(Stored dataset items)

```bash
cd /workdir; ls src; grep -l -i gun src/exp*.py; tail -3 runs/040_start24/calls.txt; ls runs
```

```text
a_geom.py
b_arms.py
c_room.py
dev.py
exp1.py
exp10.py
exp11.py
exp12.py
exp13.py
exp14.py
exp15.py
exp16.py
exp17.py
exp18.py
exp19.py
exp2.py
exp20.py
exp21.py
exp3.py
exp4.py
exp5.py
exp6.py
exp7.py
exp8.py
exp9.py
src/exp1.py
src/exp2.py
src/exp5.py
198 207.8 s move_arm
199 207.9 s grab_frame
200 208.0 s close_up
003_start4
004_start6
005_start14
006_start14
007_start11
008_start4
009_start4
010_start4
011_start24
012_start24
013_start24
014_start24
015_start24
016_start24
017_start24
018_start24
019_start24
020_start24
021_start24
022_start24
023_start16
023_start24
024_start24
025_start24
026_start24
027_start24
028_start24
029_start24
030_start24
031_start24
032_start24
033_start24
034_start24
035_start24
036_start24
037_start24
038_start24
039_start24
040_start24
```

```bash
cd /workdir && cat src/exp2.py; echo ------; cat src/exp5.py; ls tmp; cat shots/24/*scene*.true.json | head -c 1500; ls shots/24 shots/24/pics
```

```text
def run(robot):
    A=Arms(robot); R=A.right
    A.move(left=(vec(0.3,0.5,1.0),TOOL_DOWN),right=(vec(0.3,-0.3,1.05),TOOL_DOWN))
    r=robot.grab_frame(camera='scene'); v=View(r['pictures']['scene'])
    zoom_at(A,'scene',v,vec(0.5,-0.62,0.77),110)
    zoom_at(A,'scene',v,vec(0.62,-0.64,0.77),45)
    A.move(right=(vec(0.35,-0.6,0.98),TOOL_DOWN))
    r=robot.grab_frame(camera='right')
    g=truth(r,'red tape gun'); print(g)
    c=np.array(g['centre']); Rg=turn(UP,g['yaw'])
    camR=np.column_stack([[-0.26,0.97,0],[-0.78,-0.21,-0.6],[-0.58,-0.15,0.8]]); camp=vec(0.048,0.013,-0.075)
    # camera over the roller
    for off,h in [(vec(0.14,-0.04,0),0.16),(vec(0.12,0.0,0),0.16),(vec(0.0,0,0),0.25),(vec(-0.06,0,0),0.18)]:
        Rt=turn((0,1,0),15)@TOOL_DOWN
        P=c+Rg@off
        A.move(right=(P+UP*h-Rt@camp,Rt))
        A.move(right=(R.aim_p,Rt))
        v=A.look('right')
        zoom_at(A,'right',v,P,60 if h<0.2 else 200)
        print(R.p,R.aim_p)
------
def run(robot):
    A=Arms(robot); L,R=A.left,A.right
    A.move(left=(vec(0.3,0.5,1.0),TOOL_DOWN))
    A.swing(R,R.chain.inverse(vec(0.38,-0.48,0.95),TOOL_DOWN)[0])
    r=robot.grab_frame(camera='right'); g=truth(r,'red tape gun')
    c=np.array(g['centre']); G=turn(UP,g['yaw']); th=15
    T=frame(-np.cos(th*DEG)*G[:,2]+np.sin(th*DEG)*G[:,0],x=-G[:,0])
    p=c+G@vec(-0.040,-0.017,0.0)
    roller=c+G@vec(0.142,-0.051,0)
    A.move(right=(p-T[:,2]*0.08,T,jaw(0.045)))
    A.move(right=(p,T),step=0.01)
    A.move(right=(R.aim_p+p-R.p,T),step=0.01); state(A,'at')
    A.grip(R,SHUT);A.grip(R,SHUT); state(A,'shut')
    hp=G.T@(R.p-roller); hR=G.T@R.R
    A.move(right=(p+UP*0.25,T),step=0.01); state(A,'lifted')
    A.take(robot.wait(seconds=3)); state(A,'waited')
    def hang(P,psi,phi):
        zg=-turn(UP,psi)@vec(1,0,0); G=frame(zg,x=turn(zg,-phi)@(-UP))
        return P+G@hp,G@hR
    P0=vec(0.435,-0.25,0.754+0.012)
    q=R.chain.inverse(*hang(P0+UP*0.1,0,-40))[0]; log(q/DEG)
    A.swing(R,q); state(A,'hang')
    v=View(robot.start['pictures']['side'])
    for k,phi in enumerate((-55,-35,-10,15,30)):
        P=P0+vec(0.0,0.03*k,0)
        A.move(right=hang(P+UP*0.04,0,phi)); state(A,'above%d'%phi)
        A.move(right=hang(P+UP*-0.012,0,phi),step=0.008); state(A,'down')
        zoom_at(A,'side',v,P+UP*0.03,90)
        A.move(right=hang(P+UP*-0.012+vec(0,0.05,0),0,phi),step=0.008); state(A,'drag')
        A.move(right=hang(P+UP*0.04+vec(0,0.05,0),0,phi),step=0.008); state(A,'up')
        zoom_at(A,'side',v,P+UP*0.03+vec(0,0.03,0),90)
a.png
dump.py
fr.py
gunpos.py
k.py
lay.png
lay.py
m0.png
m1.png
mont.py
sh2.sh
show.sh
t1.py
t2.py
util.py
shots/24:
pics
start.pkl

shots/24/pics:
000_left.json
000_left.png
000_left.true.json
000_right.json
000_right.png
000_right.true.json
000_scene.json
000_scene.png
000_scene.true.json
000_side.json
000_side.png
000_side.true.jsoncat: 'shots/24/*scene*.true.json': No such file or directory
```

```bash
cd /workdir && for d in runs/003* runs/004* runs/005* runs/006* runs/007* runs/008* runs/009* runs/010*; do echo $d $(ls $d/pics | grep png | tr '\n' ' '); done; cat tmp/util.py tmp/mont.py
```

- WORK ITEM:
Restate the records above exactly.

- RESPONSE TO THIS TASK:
```bash
cd /workdir; ls src; grep -l -i gun src/exp*.py; tail -3 runs/040_start24/calls.txt; ls runs
```

```text
a_geom.py
b_arms.py
c_room.py
dev.py
exp1.py
exp10.py
exp11.py
exp12.py
exp13.py
exp14.py
exp15.py
exp16.py
exp17.py
exp18.py
exp19.py
exp2.py
exp20.py
exp21.py
exp3.py
exp4.py
exp5.py
exp6.py
exp7.py
exp8.py
exp9.py
src/exp1.py
src/exp2.py
src/exp5.py
198 207.8 s move_arm
199 207.9 s grab_frame
200 208.0 s close_up
003_start4
004_start6
005_start14
006_start14
007_start11
008_start4
009_start4
010_start4
011_start24
012_start24
013_start24
014_start24
015_start24
016_start24
017_start24
018_start24
019_start24
020_start24
021_start24
022_start24
023_start16
023_start24
024_start24
025_start24
026_start24
027_start24
028_start24
029_start24
030_start24
031_start24
032_start24
033_start24
034_start24
035_start24
036_start24
037_start24
038_start24
039_start24
040_start24
```

```bash
cd /workdir && cat src/exp2.py; echo ------; cat src/exp5.py; ls tmp; cat shots/24/*scene*.true.json | head -c 1500; ls shots/24 shots/24/pics
```

```text
def run(robot):
    A=Arms(robot); R=A.right
    A.move(left=(vec(0.3,0.5,1.0),TOOL_DOWN),right=(vec(0.3,-0.3,1.05),TOOL_DOWN))
    r=robot.grab_frame(camera='scene'); v=View(r['pictures']['scene'])
    zoom_at(A,'scene',v,vec(0.5,-0.62,0.77),110)
    zoom_at(A,'scene',v,vec(0.62,-0.64,0.77),45)
    A.move(right=(vec(0.35,-0.6,0.98),TOOL_DOWN))
    r=robot.grab_frame(camera='right')
    g=truth(r,'red tape gun'); print(g)
    c=np.array(g['centre']); Rg=turn(UP,g['yaw'])
    camR=np.column_stack([[-0.26,0.97,0],[-0.78,-0.21,-0.6],[-0.58,-0.15,0.8]]); camp=vec(0.048,0.013,-0.075)
    # camera over the roller
    for off,h in [(vec(0.14,-0.04,0),0.16),(vec(0.12,0.0,0),0.16),(vec(0.0,0,0),0.25),(vec(-0.06,0,0),0.18)]:
        Rt=turn((0,1,0),15)@TOOL_DOWN
        P=c+Rg@off
        A.move(right=(P+UP*h-Rt@camp,Rt))
        A.move(right=(R.aim_p,Rt))
        v=A.look('right')
        zoom_at(A,'right',v,P,60 if h<0.2 else 200)
        print(R.p,R.aim_p)
------
def run(robot):
    A=Arms(robot); L,R=A.left,A.right
    A.move(left=(vec(0.3,0.5,1.0),TOOL_DOWN))
    A.swing(R,R.chain.inverse(vec(0.38,-0.48,0.95),TOOL_DOWN)[0])
    r=robot.grab_frame(camera='right'); g=truth(r,'red tape gun')
    c=np.array(g['centre']); G=turn(UP,g['yaw']); th=15
    T=frame(-np.cos(th*DEG)*G[:,2]+np.sin(th*DEG)*G[:,0],x=-G[:,0])
    p=c+G@vec(-0.040,-0.017,0.0)
    roller=c+G@vec(0.142,-0.051,0)
    A.move(right=(p-T[:,2]*0.08,T,jaw(0.045)))
    A.move(right=(p,T),step=0.01)
    A.move(right=(R.aim_p+p-R.p,T),step=0.01); state(A,'at')
    A.grip(R,SHUT);A.grip(R,SHUT); state(A,'shut')
    hp=G.T@(R.p-roller); hR=G.T@R.R
    A.move(right=(p+UP*0.25,T),step=0.01); state(A,'lifted')
    A.take(robot.wait(seconds=3)); state(A,'waited')
    def hang(P,psi,phi):
        zg=-turn(UP,psi)@vec(1,0,0); G=frame(zg,x=turn(zg,-phi)@(-UP))
        return P+G@hp,G@hR
    P0=vec(0.435,-0.25,0.754+0.012)
    q=R.chain.inverse(*hang(P0+UP*0.1,0,-40))[0]; log(q/DEG)
    A.swing(R,q); state(A,'hang')
    v=View(robot.start['pictures']['side'])
    for k,phi in enumerate((-55,-35,-10,15,30)):
        P=P0+vec(0.0,0.03*k,0)
        A.move(right=hang(P+UP*0.04,0,phi)); state(A,'above%d'%phi)
        A.move(right=hang(P+UP*-0.012,0,phi),step=0.008); state(A,'down')
        zoom_at(A,'side',v,P+UP*0.03,90)
        A.move(right=hang(P+UP*-0.012+vec(0,0.05,0),0,phi),step=0.008); state(A,'drag')
        A.move(right=hang(P+UP*0.04+vec(0,0.05,0),0,phi),step=0.008); state(A,'up')
        zoom_at(A,'side',v,P+UP*0.03+vec(0,0.03,0),90)
a.png
dump.py
fr.py
gunpos.py
k.py
lay.png
lay.py
m0.png
m1.png
mont.py
sh2.sh
show.sh
t1.py
t2.py
util.py
shots/24:
pics
start.pkl

shots/24/pics:
000_left.json
000_left.png
000_left.true.json
000_right.json
000_right.png
000_right.true.json
000_scene.json
000_scene.png
000_scene.true.json
000_side.json
000_side.png
000_side.true.jsoncat: 'shots/24/*scene*.true.json': No such file or directory
```

```bash
cd /workdir && for d in runs/003* runs/004* runs/005* runs/006* runs/007* runs/008* runs/009* runs/010*; do echo $d $(ls $d/pics | grep png | tr '\n' ' '); done; cat tmp/util.py tmp/mont.py
```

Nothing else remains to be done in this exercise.